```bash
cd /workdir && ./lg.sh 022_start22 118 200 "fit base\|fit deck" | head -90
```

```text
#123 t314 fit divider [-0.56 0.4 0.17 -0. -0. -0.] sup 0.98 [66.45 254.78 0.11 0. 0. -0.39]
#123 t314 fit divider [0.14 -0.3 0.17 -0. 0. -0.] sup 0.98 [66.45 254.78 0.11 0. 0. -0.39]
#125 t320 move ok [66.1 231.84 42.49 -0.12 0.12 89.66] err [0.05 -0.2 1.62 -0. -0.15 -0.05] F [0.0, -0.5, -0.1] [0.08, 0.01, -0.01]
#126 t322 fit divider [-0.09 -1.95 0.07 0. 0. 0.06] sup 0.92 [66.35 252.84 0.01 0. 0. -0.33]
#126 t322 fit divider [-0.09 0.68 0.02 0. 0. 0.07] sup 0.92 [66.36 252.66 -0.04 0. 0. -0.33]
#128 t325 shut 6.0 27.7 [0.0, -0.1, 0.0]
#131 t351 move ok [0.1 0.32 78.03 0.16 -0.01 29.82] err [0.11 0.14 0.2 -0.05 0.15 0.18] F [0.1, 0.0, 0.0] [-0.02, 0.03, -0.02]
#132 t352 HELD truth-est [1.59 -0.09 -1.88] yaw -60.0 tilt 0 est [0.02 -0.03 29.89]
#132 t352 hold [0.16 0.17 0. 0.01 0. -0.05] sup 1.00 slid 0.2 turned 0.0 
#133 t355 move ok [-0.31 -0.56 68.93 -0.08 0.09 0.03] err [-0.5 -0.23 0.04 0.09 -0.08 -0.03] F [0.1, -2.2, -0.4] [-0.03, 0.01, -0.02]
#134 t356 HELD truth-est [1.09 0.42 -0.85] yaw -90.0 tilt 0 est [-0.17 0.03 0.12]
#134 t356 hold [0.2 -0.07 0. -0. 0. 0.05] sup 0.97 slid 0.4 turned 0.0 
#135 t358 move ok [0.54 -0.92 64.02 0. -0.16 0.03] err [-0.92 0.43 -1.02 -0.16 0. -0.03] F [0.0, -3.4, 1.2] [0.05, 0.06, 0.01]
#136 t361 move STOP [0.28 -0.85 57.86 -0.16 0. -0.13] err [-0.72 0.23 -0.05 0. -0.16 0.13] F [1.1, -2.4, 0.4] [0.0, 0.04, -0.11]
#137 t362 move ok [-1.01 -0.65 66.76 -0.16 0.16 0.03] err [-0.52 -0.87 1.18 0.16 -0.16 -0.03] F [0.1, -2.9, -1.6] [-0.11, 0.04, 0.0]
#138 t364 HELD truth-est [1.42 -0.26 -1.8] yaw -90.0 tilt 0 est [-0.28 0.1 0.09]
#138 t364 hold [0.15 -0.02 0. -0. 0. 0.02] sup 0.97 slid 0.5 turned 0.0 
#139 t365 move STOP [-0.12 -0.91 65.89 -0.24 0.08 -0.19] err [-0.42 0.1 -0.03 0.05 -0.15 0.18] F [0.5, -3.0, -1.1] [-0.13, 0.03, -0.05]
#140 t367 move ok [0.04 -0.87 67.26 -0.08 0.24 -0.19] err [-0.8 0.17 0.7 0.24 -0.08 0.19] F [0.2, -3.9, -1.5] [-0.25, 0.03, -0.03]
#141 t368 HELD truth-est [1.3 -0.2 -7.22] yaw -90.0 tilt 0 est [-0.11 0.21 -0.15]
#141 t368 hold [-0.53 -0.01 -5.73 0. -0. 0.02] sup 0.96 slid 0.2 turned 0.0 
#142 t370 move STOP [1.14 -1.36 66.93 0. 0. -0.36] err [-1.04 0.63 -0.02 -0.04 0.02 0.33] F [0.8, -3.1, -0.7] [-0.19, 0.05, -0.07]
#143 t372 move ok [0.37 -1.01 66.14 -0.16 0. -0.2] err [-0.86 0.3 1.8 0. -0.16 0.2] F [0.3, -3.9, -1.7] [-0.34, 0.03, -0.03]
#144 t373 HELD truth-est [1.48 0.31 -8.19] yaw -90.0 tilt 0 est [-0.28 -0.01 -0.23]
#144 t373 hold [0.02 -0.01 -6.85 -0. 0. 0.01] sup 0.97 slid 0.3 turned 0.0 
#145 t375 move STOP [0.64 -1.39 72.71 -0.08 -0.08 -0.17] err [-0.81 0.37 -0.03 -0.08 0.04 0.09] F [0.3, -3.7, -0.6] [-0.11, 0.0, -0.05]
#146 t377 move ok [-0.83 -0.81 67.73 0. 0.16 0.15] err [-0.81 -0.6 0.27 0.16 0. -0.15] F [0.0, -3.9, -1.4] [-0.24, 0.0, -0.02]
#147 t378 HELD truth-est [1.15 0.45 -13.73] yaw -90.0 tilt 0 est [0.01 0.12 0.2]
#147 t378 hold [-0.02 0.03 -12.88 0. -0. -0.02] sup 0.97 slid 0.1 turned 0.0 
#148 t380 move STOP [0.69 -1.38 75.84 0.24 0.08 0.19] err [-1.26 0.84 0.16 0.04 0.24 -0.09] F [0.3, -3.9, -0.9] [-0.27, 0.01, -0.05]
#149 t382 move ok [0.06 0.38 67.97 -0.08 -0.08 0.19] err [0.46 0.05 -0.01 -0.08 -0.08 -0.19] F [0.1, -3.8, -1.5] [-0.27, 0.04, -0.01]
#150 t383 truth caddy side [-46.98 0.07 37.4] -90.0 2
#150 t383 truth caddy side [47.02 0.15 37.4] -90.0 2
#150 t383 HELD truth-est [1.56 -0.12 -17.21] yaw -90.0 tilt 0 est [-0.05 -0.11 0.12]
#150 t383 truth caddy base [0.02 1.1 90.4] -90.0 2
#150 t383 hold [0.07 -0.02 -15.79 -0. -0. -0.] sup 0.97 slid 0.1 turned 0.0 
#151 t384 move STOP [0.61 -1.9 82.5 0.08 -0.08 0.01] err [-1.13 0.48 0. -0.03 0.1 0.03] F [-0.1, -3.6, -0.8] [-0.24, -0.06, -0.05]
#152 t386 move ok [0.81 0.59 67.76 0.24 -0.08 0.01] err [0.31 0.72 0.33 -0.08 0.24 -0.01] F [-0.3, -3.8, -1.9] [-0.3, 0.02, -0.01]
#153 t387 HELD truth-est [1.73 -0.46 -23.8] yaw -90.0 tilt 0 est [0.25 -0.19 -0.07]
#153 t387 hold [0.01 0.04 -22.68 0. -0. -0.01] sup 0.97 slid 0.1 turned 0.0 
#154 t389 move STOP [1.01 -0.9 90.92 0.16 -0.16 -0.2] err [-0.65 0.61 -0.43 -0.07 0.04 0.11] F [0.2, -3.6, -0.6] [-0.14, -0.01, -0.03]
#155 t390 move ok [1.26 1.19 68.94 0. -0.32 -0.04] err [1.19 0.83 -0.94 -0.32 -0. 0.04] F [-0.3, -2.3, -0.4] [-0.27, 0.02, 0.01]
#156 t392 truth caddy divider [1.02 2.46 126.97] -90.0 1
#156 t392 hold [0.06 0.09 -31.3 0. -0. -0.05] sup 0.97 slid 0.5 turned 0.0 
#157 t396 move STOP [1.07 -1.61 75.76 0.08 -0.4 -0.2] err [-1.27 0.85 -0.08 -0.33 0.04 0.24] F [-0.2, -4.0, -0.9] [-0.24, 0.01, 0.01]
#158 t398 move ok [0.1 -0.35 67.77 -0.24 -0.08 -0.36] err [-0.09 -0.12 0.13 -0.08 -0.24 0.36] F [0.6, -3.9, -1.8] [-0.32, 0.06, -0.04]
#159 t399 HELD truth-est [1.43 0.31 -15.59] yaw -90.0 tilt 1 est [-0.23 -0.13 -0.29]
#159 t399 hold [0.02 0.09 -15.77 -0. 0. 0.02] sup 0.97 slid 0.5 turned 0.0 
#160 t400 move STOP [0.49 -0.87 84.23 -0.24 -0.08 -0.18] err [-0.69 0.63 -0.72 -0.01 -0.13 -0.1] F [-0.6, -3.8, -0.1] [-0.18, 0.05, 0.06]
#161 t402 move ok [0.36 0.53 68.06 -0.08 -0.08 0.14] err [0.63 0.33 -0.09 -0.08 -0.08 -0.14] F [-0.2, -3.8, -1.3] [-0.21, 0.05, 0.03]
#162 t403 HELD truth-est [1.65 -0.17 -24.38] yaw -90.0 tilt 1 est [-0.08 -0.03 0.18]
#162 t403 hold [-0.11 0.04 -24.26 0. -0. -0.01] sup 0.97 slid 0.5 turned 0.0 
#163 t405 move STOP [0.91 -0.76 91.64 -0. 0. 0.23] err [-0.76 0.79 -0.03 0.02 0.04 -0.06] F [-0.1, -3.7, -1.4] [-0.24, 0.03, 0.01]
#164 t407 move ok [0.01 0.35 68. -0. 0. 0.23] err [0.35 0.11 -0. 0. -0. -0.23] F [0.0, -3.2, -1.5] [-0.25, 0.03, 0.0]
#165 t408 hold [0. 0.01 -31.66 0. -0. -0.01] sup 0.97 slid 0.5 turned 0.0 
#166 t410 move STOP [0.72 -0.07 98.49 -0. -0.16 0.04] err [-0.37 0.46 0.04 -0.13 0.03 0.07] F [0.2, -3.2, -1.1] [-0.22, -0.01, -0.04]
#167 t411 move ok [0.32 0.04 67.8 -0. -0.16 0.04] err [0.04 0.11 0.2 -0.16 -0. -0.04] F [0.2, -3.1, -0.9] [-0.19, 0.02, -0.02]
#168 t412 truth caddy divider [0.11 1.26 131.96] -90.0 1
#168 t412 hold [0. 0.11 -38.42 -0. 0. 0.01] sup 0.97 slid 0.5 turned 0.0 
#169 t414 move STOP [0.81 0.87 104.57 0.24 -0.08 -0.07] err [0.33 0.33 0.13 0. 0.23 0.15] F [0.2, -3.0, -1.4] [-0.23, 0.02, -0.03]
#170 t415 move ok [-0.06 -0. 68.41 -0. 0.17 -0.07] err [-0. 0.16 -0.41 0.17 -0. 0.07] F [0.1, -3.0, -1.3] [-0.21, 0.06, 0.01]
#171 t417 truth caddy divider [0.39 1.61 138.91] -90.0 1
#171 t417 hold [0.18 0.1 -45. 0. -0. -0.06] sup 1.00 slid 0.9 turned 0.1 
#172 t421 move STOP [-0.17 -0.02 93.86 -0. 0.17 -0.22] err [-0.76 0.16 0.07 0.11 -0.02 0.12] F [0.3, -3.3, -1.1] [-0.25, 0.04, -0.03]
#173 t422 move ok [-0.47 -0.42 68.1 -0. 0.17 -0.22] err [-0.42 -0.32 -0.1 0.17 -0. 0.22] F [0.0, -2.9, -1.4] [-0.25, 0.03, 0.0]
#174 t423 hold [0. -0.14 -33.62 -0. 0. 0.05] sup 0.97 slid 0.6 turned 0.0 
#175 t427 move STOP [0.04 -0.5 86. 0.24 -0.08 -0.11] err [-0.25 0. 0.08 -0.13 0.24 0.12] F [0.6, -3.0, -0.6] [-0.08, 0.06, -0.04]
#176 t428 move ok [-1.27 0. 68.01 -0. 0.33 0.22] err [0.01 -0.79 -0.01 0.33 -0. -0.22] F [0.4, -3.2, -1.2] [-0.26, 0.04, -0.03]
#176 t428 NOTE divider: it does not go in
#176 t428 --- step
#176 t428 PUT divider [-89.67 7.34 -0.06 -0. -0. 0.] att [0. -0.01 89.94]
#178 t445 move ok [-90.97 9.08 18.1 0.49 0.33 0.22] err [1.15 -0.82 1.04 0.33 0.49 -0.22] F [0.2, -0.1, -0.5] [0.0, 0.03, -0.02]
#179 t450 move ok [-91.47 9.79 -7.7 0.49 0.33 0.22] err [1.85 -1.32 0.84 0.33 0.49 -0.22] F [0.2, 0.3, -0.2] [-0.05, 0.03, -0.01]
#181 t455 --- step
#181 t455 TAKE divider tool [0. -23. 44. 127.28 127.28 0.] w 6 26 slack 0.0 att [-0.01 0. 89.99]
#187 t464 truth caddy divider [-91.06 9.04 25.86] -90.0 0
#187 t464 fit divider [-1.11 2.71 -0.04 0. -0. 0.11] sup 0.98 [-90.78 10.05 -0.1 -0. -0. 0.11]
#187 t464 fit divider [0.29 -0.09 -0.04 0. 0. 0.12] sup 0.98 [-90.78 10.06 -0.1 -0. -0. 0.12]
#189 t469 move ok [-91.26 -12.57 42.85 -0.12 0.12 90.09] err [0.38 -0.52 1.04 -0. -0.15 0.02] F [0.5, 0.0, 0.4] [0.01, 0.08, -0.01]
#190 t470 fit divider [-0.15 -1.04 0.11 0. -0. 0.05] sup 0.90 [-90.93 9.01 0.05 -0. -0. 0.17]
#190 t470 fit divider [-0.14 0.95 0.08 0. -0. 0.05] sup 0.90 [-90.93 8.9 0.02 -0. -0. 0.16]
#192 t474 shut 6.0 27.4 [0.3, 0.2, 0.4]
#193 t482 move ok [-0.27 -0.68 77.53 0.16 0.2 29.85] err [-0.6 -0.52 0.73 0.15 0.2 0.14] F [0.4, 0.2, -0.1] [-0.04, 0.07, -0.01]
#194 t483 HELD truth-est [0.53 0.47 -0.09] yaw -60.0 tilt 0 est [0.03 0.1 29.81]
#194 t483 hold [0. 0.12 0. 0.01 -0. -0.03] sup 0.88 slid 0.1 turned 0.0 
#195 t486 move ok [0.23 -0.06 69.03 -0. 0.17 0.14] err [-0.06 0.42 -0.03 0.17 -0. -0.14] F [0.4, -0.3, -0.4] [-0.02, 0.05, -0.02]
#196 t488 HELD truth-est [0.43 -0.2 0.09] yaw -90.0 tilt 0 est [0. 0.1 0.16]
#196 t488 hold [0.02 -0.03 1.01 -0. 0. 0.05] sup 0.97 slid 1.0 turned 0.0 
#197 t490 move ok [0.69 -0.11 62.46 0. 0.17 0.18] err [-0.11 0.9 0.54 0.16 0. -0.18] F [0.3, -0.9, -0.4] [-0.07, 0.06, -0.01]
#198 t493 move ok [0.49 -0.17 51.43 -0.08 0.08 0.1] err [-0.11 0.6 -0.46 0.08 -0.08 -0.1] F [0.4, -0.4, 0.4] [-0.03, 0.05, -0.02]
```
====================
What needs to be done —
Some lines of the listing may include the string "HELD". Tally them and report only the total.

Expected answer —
12